La potenza travolgente della natura, la bravura di tanti esseri umani dotati di gran cuore e di mani da celebrare.
E molto altro ancora.
Tutto vive. Ogni singola realtà fa parte della vita, contestualmente ha una esistenza propria.
L'insieme esprime splendore e armonia, tuttavia se rimaniamo assenti, distratti innanzi a tanta magia, è come se l'immensa ricchezza in cui siamo immersi non esistesse affatto.
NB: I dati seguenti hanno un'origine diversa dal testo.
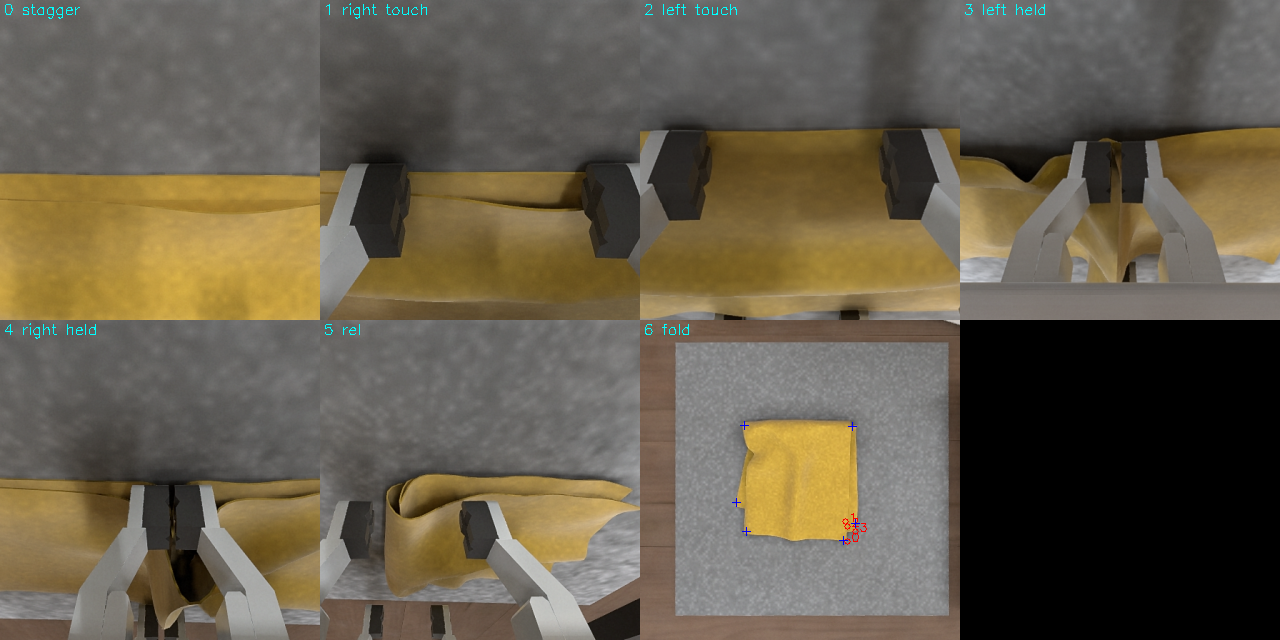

Probabilmente la nostra vita non è che il viaggio all'interno di un sogno: una illusione che alcuni giorni ci strazia e altri ci consola.
Ma, per favore, all'interno di questo mondo che ci ha coinvolti cerchiamo la maniera di mantenere i sensi attenti, sempre svegli.
Sgraniamo i bulbi oculari, dilatiamo tutti i recettori che abbiamo a nostra disposizione.
E il dì che ci troveremo davanti a un fenomeno che ci offre gioia non tratteniamolo soltanto per noi: facciamolo conoscere.
Se passiamo innanzi a un capolavoro dell'uomo o del creato siamo inclini a indicare con l'indice l'opera che delizia; allo stesso modo, se abbiamo la fortuna di incontrare un uomo, una donna, un vecchio o un bambino fuori dal normale, facciamolo sapere al mondo.
Può darsi che per gli altri si tratti della normalità, ma se non ne parliamo non lo sapremo mai. La verità, forse, emerge dal confronto. Si da il caso che tutto passa; ogni cosa nasce, cresce, svanisce: così a noi pare.
Tuttavia qualcosa rimane, e non si tratta di scia di lumaca, restano simboli, insegnamenti, esempi del cielo, della terra e degli esseri umani.
Però da quando l'umanità ha smesso di trasmettere le sue conoscenze e le esperienze per via orale, se pretendiamo che resti qualche traccia del nostro passaggio, è necessario che le azioni vengano scritte.
Il tempo che passa non ci vede, non fa caso a noi né a ciò che facciamo, sta a noi, che abitiamo dentro il tempo, agire come riteniamo sia corretto: scrivere, descrivere tutto ciò che ci incanta.
Per noi, per il nostro esclusivo uso e consumo, con lo scopo, qualche volta, di rendere meno pesante il peso che ci schiaccia. Sì, se confrontiamo il nostro macigno con quello degli altri, spesso il peso che ci opprime diventa un disagio più sopportabile.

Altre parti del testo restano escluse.